For dessert, on Lee's recommendation, I had the brown sugar pavlova with strawberries and yoghurt cream:
What can I say - this was a delicious pav, Aussie style, crispy on the outside and soft in the middle, with a brown sugar twist ($14.50).
On Thursday, Lee and I went to our Rosebery office for work. There, we found a hidden gem - Kitchen by Mike, which featured in Delicious magazine recently. Mike's is situated in a large converted warehouse:
which is light and airy and spacious. The front part of the warehouse space is the cafe itself, while the back part of the warehouse is a homewares and garden shop. You can buy cheeses, jams, jellies and sauces in the cafe area.
You order at the counter.
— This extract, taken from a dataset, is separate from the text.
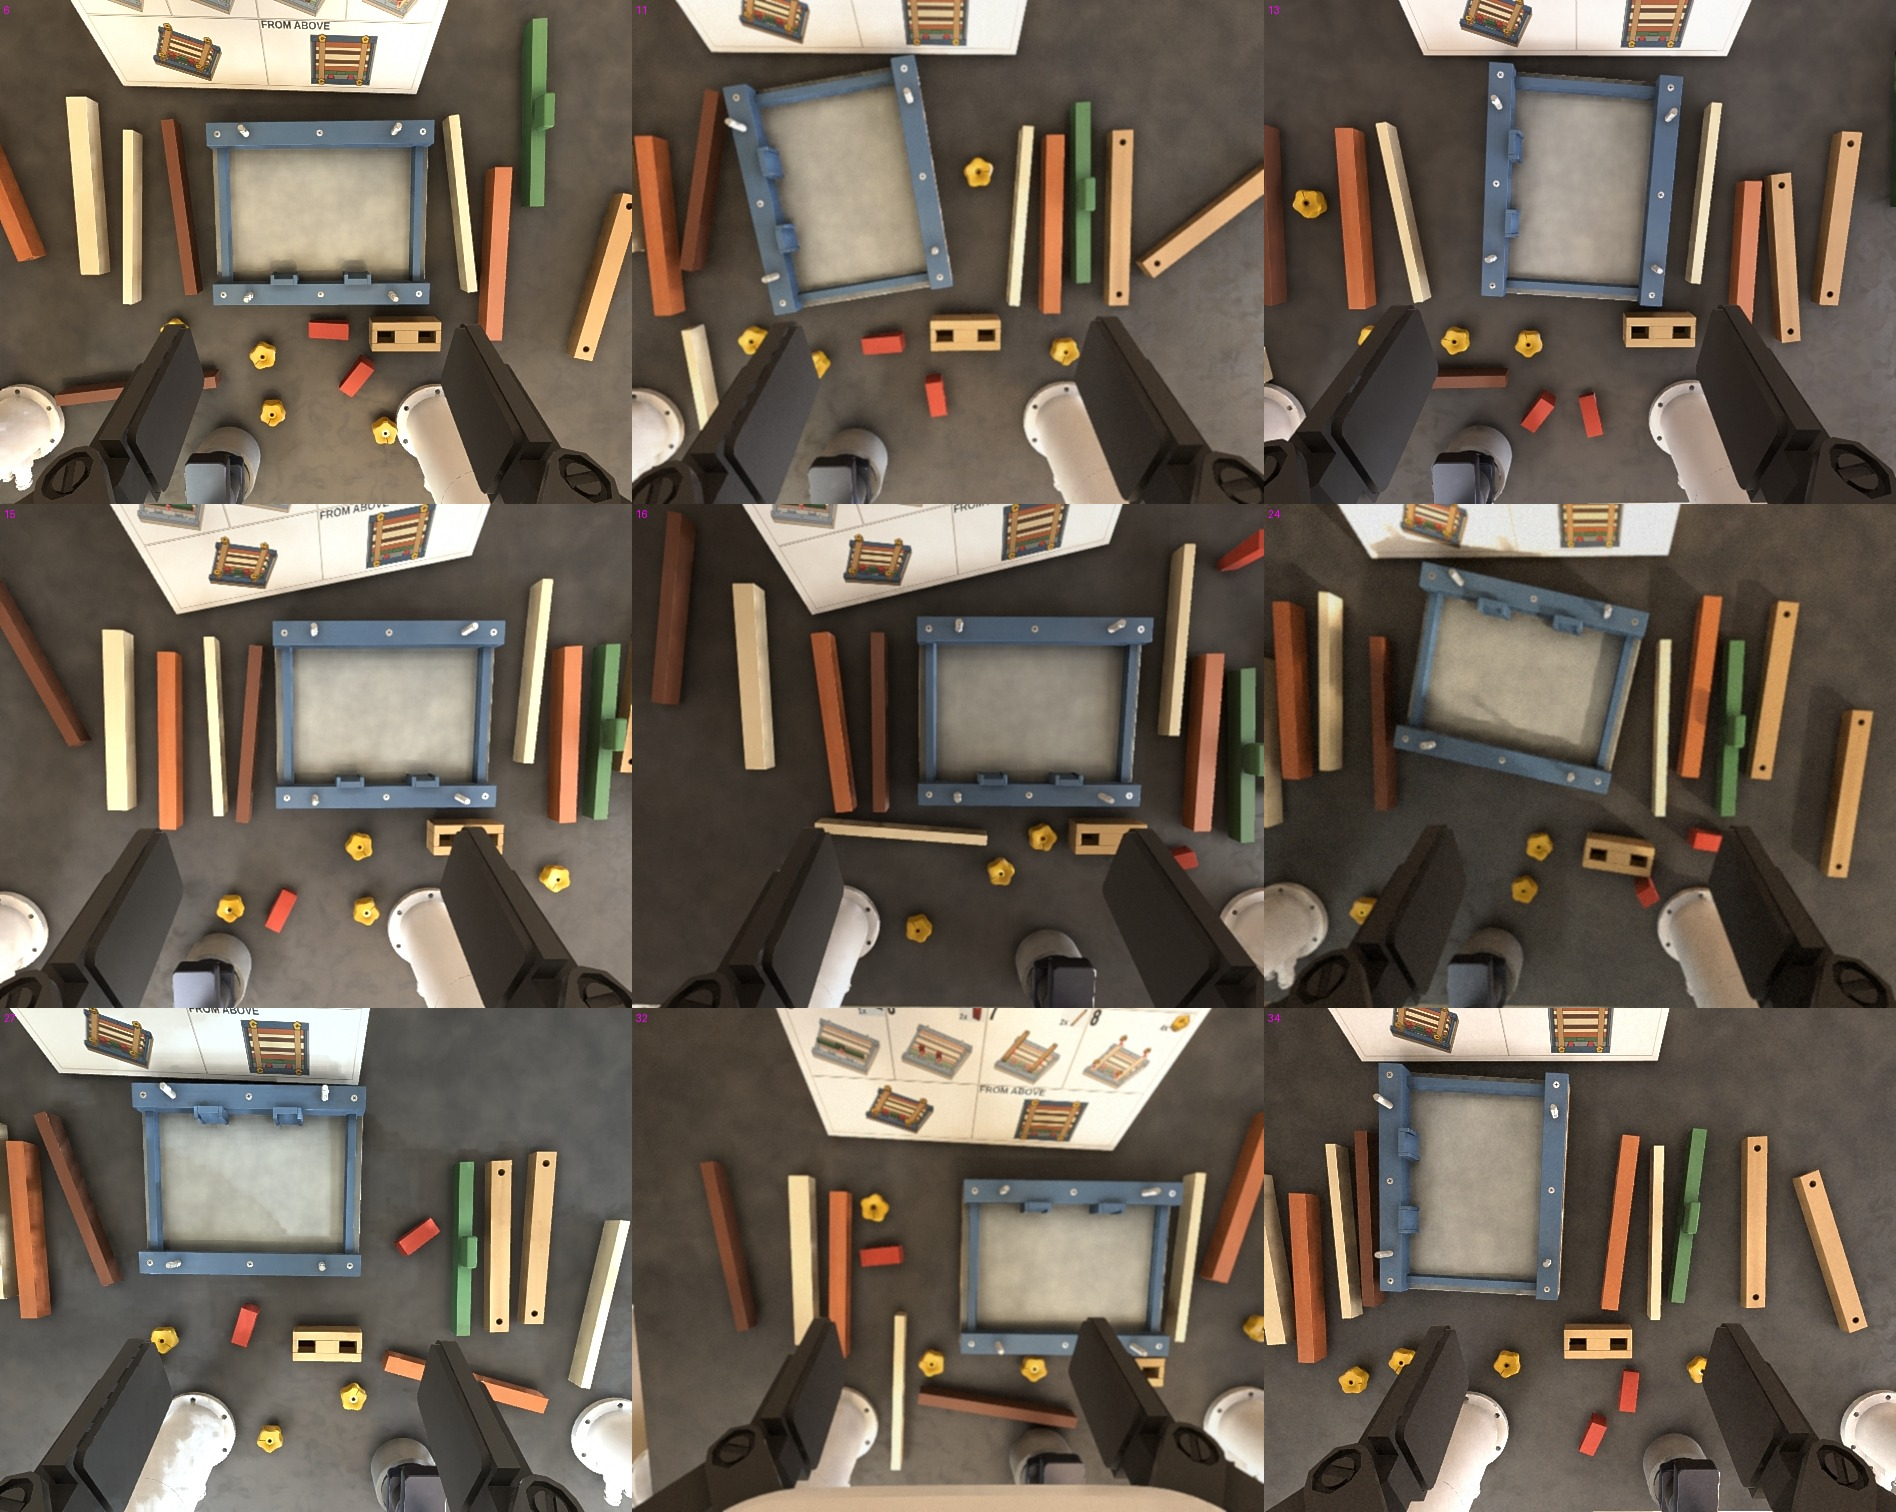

When we first arrived, we had a coffee, and out of the blue, while we were drinking our coffee, a long line appeared at the counter. It was worth the wait for lunch, however. I ordered the turkey with cranberry sauce and stuffing:
and the roast pumpkin salad and broccoli and bean salads:
Lee had apple puff pastry for dessert:
and I had the chocolate meringue:
All of the food was fabulous, although slightly on the pricey side for lunch. I liked the fact that the cutlery was available on the tables in tomato tins:
The homewares part of Kitchen at Mike's has a number of rather cool sculptures, including this plywood horse sculpture:
On Thursday night we went to a cocktail party at the Penthouse in The Ivy in George Street. What goes on tour stays on tour, but I can say that we ended the evening at Hungry Jacks in George Street where Lee conversed with the locals about Aussie Rules football and the meaning of life.
Friday was seminar day, and although the seminar dinner was forgettable, I got to walk home past the fabulous Coca Cola sign in Kings Cross:
Lee partied on into the wee small hours, so I was glad that I left with another colleague at a more moderate hour. Frankly I do not have the stamina to stay out all night, and having never done it as a much younger person, I am not about to start now.
On Saturday, I went to Circular Quay to catch a ferry to Adriano Zumbos at Balmain, where Voyager of the Seas was in port:
On the way, the ferry went past Luna Park, which had acquired a mo' for Movember:
At Zumbos, I purchased 6 "Zumbarons" ($15):
The flavours are, left to right: burnt vanilla, salt and vinegar, vanilla milkshake, carrot cake, salted caramel and salted butter popcorn. The stand out was the salted caramel macaron, with a flowing caramel centre. My second favourite was the carrot cake macaron, which indeed tasted like carrot cake. The vanilla milkshake had a very milk-like slipperiness to the centre that I wasn't that keen on, and the salt and vinegar indeed tasted just like salt and vinegar, but it seemed odd in a macaron.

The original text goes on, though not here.